Scotland’s A&E departments have recorded their third-worst week on record for missing the waiting-time target.
Only 78.7% of the 26,193 patients were admitted, transferred or discharged within four hours, the lowest level since January 2018.
That is down from 80.1% the previous week and only the fifth time since records began that more than one in five patients were left waiting beyond the target time.
In addition to the 5,583 patients who waited longer than four hours to be seen, NHS Scotland figures for the week ending July 18 also reveal 856 patients were waiting in A&E for more than eight hours and 169 people faced waits of more than 12 hours.
The Scottish Government’s target is for 95% of patients to wait no longer than four hours, although this has not been met since July 2020.
Across Scotland, NHS Forth Valley is once again the worst-performing health board, with only 58.3% of the 1,211 patients seen within four hours – down from 65.1% the previous week
It is followed by NHS Lanarkshire, which saw 66.8% of the 4,157 patients in the target time (down from 68.5% in the week ending July 11) and then NHS Lothian with 78.1%.

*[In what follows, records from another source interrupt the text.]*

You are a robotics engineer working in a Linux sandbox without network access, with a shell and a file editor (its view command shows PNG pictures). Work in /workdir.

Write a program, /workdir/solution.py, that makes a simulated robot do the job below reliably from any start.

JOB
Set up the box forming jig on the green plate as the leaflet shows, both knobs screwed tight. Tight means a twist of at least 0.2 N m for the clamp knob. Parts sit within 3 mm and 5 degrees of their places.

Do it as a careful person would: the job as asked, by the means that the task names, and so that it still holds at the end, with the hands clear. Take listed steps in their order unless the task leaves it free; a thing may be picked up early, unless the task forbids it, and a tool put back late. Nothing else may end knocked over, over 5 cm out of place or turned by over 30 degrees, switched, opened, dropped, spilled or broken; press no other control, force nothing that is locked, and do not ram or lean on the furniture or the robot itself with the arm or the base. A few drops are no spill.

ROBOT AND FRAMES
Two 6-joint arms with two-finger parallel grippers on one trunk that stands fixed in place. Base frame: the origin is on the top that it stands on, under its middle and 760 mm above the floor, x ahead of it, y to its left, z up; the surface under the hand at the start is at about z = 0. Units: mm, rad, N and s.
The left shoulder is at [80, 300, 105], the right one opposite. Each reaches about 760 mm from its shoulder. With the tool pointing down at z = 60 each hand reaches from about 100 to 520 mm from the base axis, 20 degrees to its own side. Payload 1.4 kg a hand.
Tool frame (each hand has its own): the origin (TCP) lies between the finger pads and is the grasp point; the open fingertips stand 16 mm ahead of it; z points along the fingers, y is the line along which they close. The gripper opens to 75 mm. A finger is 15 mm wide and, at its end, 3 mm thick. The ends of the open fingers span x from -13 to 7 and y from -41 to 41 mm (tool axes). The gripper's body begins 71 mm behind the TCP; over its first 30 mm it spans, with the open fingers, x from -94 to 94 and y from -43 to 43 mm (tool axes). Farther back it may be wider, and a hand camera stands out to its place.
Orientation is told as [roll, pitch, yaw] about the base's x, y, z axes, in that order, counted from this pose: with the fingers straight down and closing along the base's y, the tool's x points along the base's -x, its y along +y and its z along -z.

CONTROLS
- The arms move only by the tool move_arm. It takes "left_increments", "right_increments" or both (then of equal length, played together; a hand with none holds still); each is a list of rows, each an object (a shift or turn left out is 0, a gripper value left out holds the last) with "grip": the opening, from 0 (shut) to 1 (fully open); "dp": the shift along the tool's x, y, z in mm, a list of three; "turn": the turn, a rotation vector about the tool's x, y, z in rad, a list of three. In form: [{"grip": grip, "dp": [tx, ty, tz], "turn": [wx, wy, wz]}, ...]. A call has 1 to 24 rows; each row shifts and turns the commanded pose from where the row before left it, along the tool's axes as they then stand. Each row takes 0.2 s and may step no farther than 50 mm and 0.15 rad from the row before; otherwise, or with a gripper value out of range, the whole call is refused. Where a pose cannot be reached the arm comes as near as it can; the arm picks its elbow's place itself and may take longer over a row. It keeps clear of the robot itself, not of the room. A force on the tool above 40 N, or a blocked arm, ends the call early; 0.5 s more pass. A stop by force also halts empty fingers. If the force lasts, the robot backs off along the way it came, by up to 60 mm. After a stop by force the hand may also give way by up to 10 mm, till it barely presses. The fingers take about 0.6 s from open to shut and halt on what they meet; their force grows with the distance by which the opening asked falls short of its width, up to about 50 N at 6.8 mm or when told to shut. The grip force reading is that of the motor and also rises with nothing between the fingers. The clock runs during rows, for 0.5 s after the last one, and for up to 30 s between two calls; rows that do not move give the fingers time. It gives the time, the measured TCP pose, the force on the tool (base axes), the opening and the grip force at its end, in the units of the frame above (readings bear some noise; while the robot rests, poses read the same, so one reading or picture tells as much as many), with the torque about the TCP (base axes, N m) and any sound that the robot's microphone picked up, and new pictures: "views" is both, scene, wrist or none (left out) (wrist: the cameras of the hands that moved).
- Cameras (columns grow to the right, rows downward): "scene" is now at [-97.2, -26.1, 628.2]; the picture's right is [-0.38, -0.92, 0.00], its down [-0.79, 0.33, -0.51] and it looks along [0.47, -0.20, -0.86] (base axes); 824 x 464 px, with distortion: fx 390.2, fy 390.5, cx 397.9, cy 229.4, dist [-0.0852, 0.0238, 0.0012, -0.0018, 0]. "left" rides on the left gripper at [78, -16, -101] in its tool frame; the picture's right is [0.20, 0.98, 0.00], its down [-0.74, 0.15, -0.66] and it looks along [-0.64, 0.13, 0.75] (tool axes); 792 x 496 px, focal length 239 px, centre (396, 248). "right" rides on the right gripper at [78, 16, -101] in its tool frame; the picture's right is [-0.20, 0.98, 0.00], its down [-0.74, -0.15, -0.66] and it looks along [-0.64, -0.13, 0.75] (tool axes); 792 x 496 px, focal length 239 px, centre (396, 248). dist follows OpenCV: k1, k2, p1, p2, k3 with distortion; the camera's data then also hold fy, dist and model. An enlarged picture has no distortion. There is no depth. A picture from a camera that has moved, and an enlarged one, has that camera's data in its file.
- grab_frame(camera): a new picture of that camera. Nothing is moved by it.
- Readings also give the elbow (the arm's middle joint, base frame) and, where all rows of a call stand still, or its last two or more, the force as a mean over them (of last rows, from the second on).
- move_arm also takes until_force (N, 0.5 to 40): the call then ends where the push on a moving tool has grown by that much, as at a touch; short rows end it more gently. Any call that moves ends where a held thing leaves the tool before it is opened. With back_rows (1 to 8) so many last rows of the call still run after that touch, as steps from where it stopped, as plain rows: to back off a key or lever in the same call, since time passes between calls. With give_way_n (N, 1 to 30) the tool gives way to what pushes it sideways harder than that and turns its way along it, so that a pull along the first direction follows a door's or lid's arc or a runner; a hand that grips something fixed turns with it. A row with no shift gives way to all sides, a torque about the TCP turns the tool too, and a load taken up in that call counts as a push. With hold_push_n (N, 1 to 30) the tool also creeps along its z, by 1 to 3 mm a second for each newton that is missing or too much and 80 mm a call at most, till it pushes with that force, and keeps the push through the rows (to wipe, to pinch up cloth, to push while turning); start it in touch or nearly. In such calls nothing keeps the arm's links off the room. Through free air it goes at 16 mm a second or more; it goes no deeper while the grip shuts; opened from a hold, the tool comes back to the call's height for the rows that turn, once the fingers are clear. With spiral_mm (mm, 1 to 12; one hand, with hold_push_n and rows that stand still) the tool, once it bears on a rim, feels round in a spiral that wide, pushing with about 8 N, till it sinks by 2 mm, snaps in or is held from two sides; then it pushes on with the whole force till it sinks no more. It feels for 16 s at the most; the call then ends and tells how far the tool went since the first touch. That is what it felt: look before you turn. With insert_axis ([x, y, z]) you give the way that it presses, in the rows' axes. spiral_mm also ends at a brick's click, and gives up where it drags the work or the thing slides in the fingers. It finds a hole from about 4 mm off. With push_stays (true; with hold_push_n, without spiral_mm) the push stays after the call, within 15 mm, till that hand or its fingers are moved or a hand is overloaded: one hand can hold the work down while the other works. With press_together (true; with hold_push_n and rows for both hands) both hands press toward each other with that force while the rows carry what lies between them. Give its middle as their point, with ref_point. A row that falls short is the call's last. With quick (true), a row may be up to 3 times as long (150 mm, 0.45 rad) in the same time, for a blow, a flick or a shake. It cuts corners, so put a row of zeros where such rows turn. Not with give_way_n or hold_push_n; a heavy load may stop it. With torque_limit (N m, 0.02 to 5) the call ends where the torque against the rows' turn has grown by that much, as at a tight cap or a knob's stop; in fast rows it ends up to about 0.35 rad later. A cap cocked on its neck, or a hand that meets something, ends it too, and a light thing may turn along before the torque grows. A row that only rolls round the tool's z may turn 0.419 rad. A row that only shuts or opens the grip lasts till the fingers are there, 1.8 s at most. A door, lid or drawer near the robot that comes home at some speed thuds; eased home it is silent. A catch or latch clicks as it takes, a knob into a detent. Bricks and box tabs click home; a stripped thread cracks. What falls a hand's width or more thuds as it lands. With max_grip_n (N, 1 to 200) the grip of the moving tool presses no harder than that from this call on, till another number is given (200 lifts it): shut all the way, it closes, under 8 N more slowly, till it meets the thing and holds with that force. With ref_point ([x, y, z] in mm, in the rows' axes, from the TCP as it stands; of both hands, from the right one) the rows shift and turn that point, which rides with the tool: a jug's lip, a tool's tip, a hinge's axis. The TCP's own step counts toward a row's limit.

The health boards of Shetland and Orkney were the only ones to exceed the 95% target, achieving 98.5% and 98.4% respectively.
Scottish Labour’s health spokeswoman Jackie Baillie said: “This is yet another damning indictment on the SNP’s failure to remobilise NHS services.
“A&E waiting times are spiralling further and further out of control, and the Health Secretary seems to be at a loss over how to tackle it.
“The SNP has failed to remobilise the NHS and to deal with the huge medical backlog.
“We can have no doubt that the treatment backlog is pushing more and more desperate Scots into A&E and emergency clinicians have been warning about this problem for months.
“The Health Secretary must act and act now to stop the downward spiral in our A&E. The people of Scotland deserve so much better than this.”
Scottish Conservative shadow health secretary Annie Wells said: “Humza Yousaf needs to wake up and recognise the reality of what is happening on the frontline in our NHS. Only last week he claimed there wasn’t a crisis in our health service.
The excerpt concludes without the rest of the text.